In detail look at Ostfront Panzers Vol. 2, a photo collection of German Armour in Belorussia between 1943 and 1944

Kozitsyn Vyacheslav Publishing has recently released the Second volume of their Ostfront Panzers series. The book is a softcover A4 landscape format with 96 pages, printed in gloss, thick paper.

The authors are Alexander Tomzov, Aleksey Nechaev, VIctor Ukhow and Sergey Malina, with Lee Archer from Panzerwrecks cooperating with the translation.

It is a photo collection focused on Belorussia fights between 1943-1944. This time frame includes the first Soviet attempts to recapture Belorussia from Army Group Center in 1943 to the massive offensive code named Operation Bagration in 1944.

The book is divided in five sections, covering different timeframes and places:

  • Rechysta Offensive, Autumn 1943
  • s.Pz.Jg.Abt.519 in the Vitebsk Region
  • From Spring to Summer 1944
  • Bobruysk Pocket
  • Minsk Pocket
  • Shklov Area
As with the previous volume, the main subject are photos of knocked out or abandoned vehicles in different states of destruction. Some are completely destroyed, but often it is possible to still see a lot of details.

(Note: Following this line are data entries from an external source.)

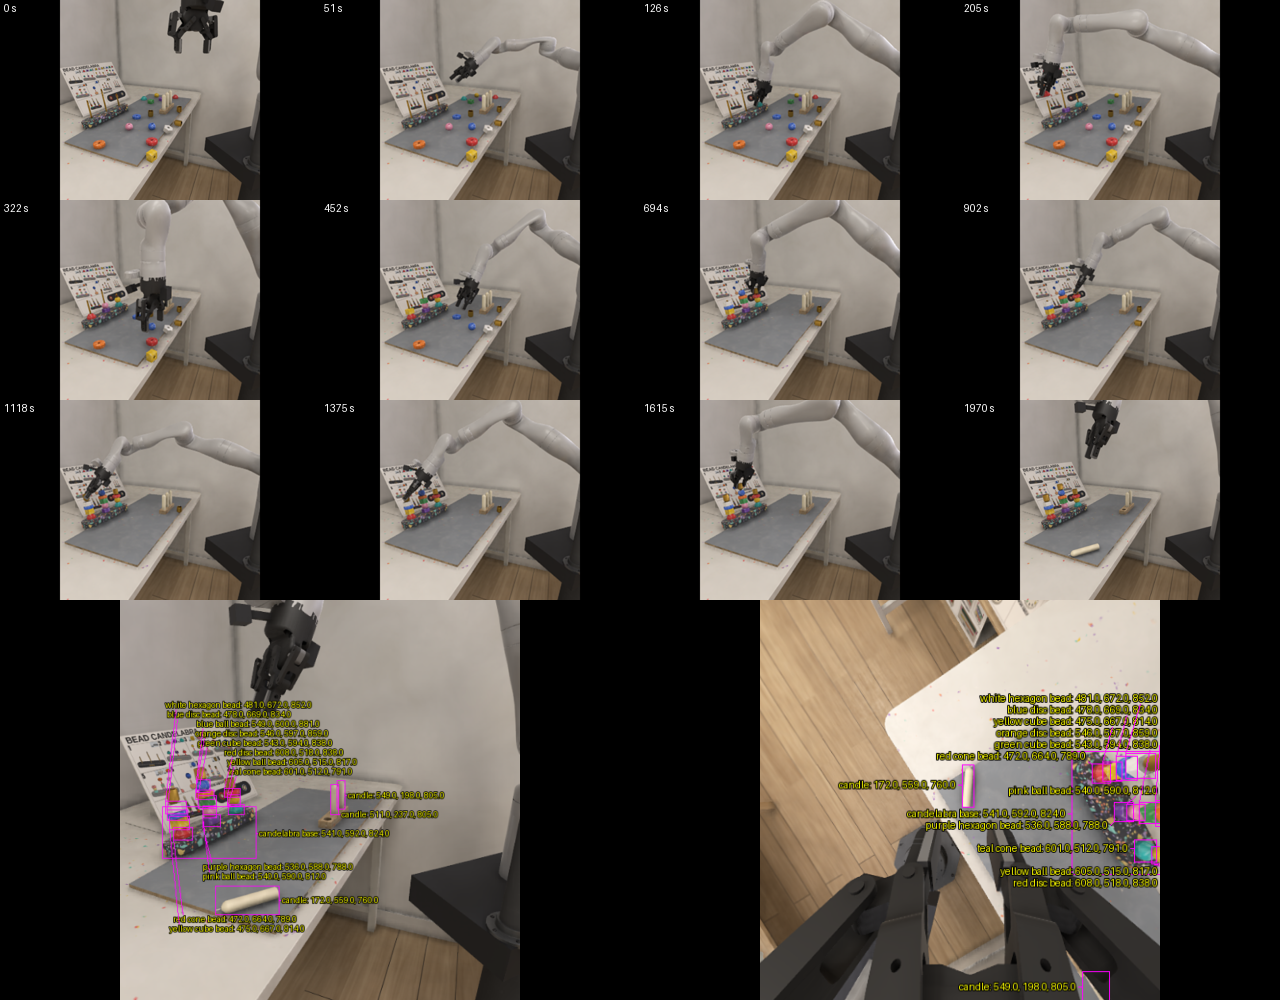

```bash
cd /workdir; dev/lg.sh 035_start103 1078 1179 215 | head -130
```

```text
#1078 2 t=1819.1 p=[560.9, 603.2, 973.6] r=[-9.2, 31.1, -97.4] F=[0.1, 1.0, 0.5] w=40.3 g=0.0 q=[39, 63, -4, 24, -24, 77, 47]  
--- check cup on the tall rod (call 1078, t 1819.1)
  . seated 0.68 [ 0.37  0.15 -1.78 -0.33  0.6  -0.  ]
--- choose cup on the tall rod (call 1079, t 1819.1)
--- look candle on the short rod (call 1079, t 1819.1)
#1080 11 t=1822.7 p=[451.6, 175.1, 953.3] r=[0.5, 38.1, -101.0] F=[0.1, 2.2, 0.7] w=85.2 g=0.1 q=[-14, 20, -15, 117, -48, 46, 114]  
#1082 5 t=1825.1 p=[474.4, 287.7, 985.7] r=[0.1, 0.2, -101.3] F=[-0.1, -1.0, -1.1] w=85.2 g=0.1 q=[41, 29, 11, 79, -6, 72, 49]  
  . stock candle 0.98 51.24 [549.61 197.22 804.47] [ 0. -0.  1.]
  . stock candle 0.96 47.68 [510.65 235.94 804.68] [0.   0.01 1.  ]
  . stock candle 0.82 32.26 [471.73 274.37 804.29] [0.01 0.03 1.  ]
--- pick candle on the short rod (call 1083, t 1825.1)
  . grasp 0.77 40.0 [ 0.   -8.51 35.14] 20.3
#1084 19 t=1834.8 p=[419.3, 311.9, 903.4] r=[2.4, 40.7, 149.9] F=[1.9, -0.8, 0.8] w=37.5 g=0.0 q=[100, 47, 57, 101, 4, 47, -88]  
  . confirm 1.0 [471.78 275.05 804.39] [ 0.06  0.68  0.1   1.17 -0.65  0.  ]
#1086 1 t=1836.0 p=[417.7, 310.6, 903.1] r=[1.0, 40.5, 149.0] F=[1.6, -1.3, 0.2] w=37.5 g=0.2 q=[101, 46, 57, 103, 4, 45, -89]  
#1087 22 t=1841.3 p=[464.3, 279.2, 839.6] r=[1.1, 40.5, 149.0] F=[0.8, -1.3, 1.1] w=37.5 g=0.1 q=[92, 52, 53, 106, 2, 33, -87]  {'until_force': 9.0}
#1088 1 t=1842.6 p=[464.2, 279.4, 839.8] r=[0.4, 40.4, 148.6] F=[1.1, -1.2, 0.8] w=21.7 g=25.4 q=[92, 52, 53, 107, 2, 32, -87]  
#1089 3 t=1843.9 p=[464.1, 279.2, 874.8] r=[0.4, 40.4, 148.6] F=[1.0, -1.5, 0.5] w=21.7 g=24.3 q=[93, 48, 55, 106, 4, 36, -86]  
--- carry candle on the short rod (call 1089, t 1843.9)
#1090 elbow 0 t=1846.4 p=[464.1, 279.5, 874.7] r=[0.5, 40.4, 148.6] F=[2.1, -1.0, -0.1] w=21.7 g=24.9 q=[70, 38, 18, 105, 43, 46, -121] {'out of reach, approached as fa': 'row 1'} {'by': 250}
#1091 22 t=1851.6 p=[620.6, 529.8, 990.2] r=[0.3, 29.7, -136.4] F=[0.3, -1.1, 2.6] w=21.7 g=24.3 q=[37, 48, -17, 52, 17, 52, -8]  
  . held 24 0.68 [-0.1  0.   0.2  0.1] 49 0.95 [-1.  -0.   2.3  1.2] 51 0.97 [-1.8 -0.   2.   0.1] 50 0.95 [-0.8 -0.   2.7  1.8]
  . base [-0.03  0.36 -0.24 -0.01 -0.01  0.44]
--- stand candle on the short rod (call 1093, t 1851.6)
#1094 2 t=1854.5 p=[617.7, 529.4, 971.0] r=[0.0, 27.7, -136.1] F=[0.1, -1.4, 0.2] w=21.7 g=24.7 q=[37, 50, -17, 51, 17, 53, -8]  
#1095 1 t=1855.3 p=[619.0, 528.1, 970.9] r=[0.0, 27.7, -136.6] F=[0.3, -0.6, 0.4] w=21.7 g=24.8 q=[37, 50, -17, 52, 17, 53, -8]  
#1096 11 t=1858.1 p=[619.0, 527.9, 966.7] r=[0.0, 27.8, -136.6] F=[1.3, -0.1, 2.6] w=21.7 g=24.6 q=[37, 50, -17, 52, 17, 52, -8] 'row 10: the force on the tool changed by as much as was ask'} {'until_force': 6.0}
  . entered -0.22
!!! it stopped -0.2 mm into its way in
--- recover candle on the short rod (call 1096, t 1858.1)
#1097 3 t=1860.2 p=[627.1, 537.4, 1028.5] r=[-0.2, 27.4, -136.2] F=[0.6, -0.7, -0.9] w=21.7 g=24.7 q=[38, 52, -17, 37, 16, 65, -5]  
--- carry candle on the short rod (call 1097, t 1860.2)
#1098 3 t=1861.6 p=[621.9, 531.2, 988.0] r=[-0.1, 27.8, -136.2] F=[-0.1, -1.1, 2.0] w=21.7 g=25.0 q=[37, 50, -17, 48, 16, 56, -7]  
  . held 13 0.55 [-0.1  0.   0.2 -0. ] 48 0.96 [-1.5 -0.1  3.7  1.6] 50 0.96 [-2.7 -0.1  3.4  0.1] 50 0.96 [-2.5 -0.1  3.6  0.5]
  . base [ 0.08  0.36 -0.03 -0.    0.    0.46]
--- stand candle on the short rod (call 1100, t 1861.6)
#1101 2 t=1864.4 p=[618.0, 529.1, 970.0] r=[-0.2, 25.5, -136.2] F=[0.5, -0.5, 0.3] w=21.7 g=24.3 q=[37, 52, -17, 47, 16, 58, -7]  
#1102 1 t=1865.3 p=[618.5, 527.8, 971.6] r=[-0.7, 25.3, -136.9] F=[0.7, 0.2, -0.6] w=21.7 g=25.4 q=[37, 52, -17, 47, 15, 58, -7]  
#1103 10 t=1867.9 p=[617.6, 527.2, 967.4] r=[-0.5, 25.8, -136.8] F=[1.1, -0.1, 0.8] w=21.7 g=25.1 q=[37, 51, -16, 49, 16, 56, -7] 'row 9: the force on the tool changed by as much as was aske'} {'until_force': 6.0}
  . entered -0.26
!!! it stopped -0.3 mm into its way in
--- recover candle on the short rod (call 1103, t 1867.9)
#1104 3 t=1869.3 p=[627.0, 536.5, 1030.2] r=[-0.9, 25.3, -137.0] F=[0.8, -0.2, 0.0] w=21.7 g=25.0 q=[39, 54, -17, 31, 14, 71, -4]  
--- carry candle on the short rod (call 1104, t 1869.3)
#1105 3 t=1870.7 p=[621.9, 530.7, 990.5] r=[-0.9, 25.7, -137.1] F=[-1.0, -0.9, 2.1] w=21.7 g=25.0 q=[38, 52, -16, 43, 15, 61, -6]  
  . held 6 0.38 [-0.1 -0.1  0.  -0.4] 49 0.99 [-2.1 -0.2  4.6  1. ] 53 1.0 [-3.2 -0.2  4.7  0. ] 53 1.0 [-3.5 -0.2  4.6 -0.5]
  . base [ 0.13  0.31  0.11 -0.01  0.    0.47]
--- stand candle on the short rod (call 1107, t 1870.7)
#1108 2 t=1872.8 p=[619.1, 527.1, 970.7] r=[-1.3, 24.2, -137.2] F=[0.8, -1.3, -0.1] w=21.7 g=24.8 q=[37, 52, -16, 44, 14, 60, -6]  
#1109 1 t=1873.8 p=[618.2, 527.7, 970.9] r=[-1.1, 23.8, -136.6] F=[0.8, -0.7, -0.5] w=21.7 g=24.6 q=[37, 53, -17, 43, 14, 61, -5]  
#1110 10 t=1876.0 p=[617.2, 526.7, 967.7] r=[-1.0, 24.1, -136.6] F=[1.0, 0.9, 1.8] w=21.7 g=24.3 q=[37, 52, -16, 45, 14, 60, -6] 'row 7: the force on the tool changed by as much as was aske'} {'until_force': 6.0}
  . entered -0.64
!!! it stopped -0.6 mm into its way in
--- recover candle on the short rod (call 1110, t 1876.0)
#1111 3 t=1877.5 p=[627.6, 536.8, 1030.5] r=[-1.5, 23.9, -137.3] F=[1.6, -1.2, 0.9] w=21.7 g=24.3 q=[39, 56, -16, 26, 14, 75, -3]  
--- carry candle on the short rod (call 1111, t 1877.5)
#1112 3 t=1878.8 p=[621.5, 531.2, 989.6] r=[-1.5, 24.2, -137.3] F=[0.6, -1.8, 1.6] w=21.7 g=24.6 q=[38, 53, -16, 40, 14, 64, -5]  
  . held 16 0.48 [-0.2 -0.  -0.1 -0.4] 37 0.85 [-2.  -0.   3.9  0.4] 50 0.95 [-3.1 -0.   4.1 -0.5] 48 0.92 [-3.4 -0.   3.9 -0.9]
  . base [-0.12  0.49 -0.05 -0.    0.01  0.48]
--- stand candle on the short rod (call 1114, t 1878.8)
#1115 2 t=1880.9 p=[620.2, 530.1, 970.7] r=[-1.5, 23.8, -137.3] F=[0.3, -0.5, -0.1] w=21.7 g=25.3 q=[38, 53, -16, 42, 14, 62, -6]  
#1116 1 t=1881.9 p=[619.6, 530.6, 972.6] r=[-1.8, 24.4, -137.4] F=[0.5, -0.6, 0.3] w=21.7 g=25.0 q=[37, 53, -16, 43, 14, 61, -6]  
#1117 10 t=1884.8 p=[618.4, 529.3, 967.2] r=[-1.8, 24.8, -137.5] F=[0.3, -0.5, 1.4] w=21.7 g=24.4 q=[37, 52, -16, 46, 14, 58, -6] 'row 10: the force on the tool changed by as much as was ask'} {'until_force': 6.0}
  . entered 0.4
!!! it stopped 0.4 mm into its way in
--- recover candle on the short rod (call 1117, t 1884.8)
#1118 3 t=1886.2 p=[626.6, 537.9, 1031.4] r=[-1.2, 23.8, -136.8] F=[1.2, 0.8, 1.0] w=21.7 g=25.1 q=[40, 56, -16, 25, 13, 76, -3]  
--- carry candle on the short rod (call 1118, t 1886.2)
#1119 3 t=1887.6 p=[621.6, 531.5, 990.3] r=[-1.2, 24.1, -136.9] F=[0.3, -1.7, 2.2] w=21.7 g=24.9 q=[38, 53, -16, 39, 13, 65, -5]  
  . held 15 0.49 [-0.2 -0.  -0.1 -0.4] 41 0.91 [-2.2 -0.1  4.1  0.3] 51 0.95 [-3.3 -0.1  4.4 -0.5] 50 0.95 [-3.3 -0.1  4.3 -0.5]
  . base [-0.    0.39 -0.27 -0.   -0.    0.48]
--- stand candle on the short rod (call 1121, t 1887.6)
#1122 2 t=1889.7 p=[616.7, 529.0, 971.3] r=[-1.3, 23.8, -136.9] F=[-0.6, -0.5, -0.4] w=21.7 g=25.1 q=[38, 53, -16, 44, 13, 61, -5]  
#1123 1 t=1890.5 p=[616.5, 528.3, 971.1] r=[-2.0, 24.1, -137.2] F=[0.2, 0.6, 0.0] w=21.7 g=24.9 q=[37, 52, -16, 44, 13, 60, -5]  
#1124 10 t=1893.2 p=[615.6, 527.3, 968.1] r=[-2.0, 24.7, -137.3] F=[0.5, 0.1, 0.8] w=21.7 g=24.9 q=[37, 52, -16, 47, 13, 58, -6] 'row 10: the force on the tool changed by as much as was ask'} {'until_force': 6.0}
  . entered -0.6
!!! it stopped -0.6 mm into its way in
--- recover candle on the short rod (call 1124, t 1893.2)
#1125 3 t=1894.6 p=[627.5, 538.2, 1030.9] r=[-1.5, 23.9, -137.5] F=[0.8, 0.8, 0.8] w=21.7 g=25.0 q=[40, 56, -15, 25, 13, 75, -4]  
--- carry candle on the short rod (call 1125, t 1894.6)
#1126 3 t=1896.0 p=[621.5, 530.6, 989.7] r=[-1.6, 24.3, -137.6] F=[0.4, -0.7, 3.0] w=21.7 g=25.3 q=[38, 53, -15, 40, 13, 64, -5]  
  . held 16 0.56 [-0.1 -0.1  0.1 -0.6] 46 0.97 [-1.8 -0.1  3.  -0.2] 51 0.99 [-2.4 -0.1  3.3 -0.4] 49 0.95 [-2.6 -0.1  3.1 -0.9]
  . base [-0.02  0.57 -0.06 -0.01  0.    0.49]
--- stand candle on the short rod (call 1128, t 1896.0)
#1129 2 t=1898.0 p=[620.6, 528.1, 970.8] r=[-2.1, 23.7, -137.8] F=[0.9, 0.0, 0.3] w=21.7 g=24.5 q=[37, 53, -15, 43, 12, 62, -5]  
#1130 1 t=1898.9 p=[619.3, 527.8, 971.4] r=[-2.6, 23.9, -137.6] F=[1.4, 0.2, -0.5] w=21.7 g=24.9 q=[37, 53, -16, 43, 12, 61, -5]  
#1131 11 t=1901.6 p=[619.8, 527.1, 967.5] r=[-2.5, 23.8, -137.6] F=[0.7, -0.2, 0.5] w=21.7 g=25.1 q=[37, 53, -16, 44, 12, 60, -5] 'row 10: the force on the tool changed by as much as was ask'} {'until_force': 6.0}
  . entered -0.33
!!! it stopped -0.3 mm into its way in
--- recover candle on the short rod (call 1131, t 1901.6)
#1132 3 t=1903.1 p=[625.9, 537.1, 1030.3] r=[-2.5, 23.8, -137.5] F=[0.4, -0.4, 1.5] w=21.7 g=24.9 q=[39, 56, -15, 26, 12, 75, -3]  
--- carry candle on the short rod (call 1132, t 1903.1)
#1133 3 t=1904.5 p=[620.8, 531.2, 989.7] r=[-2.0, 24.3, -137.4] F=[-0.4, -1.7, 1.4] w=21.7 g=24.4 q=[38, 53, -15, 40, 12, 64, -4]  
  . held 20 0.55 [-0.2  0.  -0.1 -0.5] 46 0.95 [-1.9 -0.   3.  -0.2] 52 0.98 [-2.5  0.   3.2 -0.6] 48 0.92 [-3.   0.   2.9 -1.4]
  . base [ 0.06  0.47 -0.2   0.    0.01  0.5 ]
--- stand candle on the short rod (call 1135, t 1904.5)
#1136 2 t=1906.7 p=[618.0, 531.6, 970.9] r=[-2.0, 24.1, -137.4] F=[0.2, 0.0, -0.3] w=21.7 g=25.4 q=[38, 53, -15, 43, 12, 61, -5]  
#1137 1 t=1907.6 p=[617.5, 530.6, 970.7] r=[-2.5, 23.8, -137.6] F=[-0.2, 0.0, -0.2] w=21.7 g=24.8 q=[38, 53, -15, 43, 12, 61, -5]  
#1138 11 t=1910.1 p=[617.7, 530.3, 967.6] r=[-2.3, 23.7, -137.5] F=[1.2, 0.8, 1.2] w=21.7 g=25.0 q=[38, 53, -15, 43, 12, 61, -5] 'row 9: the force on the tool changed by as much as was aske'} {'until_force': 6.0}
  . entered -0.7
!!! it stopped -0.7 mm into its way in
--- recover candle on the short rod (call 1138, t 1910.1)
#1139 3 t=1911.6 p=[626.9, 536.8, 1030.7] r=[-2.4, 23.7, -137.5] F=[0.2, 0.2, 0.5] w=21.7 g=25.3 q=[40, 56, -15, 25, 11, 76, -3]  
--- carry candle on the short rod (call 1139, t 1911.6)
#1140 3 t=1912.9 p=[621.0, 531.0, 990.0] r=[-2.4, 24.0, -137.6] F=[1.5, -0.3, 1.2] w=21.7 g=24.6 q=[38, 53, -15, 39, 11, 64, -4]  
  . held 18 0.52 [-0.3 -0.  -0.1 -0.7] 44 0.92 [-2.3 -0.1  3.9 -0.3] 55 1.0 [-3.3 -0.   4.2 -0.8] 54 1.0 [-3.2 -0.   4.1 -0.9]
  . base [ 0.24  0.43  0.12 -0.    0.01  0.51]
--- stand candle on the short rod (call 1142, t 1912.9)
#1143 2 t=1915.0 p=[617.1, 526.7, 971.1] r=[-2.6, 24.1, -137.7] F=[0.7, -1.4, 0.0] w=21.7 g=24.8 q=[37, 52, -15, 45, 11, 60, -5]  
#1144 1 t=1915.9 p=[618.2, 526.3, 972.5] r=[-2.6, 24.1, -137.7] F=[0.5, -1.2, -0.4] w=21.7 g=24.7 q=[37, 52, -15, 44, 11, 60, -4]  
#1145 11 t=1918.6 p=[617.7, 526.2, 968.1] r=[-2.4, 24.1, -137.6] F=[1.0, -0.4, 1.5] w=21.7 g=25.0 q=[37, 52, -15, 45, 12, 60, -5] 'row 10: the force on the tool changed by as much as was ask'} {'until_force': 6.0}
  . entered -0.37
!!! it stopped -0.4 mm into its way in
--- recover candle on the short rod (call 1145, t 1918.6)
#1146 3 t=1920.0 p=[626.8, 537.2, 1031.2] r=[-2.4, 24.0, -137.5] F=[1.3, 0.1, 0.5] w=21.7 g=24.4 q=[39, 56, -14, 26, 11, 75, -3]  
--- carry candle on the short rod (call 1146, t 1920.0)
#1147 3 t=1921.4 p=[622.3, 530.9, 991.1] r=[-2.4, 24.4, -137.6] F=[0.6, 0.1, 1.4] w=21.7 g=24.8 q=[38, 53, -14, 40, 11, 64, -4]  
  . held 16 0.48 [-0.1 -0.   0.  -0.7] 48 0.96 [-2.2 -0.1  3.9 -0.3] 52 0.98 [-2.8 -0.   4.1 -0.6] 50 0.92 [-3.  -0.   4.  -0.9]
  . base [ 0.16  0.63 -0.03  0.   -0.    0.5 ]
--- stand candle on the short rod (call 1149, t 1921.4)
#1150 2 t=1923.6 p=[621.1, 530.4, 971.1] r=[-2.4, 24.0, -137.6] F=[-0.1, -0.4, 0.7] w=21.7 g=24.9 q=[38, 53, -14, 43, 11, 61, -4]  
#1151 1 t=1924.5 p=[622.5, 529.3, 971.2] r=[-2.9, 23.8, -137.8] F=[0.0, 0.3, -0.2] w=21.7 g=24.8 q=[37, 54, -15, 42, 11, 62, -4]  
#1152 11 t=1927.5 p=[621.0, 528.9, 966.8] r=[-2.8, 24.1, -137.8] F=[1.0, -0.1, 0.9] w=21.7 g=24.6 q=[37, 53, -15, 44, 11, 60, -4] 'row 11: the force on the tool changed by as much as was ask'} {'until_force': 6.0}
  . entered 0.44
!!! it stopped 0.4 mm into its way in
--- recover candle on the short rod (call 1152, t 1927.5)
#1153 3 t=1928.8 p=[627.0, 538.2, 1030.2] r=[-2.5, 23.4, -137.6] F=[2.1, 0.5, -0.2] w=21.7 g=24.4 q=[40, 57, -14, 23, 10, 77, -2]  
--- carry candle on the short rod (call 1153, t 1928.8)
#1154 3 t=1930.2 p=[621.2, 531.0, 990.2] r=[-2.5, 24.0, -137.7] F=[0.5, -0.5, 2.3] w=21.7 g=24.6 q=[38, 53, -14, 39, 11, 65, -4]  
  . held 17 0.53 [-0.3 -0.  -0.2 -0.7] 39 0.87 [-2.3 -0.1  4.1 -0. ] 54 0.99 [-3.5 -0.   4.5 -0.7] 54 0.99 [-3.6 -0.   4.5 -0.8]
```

The section about the s.Pz.Jg.Abt.519 is different because it has photos of the vehicles, Nashorn and half tracks, still in service with their German crew.

The rest of the sections cover a good variety of vehicles, including Panzer III, IV, Stug III, Marder, Sd.Kfz. 251 and more, and even some rare ones like munitionspanzer.

As the book covers one year of operations, there are photos in snowy, muddy or dusty environments.

The text is kept to a minimum, with a brief introduction on the first page and then only captions for the photos, which on the other hand are extensively detailed and offer all information that the expert eye of the authors can gather from the photo. Often they identify the precise variant of the vehicle, making clear the deep knowledge of the authors.

The photos come from different Russian sources and all are new to me. They are clear and crisp, and have been nicely reproduced.

They really benefit from the large size printing, and the landscape format allows for bigger photos, as these are usually shot in the same landscape orientation.

Most pages have a single, large photo on it, the rest have only two so still quite large. Only a couple have three photos.

Usually they show the whole vehicle, but several ones are wider views of the landscape with different vehicles. It is interesting to explore these landscape views because there is a lot of information on them, and often a second or third looks discover new bits unnoticed before. Given the large size of these photos, it can be done effortlessly and without magnifying.

All in all, a lot of details can be seen from the pictures and often, there are several photos of the same vehicle from different angles. This allows to see more details of the camouflage, markings or the variant.

There are also series of the same area, showing photos with different vehicles that were knocked off together.

As for illustrations, this volume has only a few illustrations, as the book is focused on photo content. The two full page drawings are very good art rendering of photos, which are shown aside. We can find also some smaller ones, detailing unit signs and providing colour information.


In summary, this is an excellent collection of good quality photos, printed in large size and with detailed captions. On the plus side, having different views of the same vehicle is an interesting and helpful feature. Also the inclusion of photos of tanks still in service, undamaged, is worth to note.

Fans of the Eastern Front and German WWII armour in general will be pleased with the variety of vehicles shown, so as the precise captions.